I also sometimes forget in the morning, or am too lazy to re-apply
Although I usually use a factor there are also days when I am mainly indoors and don’t feel like applying an extra layer. And that’s what I am trying to share with you: build up a routine in the months when it is necessary and in the remaining months do what feels best for you. And I even get it wrong now and then. Sometimes I forget my sun cream, sometimes I under estimate the strength of the sun and sometimes I’m just too lazy to re-apply. That’s just life; just like once in a while going to bed too late, drinking one too many wines or finishing off that whole packet of sweets.
But how is vitamin D production affected? That little bit of sun is, in fact, important in Winter or not?

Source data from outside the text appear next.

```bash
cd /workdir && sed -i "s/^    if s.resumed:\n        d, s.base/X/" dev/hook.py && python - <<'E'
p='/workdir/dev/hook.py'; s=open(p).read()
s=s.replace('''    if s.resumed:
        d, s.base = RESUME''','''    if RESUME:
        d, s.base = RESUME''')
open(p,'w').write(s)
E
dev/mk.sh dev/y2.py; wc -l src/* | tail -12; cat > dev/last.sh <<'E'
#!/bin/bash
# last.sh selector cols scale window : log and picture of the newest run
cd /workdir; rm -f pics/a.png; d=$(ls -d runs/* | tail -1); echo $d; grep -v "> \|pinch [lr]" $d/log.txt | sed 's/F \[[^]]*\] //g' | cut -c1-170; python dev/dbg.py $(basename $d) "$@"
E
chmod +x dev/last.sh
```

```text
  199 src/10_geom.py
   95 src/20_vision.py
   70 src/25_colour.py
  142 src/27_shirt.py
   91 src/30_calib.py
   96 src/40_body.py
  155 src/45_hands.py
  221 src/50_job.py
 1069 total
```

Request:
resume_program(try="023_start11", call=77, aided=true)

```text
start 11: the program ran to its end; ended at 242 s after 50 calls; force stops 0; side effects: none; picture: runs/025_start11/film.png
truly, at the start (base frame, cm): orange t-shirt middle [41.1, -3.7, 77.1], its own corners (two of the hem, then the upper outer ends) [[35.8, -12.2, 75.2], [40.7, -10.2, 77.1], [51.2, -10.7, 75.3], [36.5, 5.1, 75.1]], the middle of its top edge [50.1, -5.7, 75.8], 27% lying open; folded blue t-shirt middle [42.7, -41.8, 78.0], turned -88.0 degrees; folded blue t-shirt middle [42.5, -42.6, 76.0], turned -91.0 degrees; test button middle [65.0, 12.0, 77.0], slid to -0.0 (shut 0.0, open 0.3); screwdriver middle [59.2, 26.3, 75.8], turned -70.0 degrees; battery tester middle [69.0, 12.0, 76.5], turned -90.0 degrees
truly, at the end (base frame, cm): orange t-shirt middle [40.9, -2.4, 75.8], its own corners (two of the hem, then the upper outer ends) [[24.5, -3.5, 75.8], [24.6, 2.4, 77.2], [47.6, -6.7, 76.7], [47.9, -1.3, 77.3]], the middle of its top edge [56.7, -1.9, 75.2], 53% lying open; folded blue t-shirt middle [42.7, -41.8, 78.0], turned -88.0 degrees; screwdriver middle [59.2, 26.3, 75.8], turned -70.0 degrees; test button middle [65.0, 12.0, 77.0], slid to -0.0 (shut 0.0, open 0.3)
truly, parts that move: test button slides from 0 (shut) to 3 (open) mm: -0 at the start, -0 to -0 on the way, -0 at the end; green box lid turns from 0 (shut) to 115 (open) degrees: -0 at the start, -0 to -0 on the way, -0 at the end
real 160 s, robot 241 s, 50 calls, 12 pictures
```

An appropriate question is indeed, how does it affect the production of vitamin D? It seems a bit like choosing the lesser of two evils. On the one hand you want to protect yourself from the sun and the reduce the risk of skin cancer. But in that case you may be handing in the production of vitamin D (you can read more in this blog) with all possible consequences. And the advice, therefore, not applying sun cream until the UV index reaches 3 is based on that last point. Yet it’s good to know that the way in which we apply it (not as thickly as we should) will still produce vitamin D. And in any case there is no sun cream that blocks out the UV rays one hundred percent. Some always reaches the skin. As well as that, one person makes vitamin D more easily than another. Vitamin D deficiency even occurs in countries which are sunny all year round.
Just enjoy the sun
Sufficient vitamin D intake via diet is the best of course, but in practise that often seems to be difficult. It is specifically important for children, the elderly, people with coloured skin and pregnant women to supplement the diet. But I myself would, in fact, advise everyone to take extra vitamin D. An even better way is to get your vitamin D amount checked now and again. And at the same time protect your skin as much as possible from sun damage. And don’t worry too much if you don’t always manage it.
All the information and awareness about the risks will almost make you forget to enjoy the sun otherwise. And that is something you should do. Even if it is only to make you happy. I hope that it is going to be sunny in the next few days; not only for you in the Netherlands but also in Lapland. I would love to see the Northern Lights and, for that, a clear sky is necessary. Fingers crossed!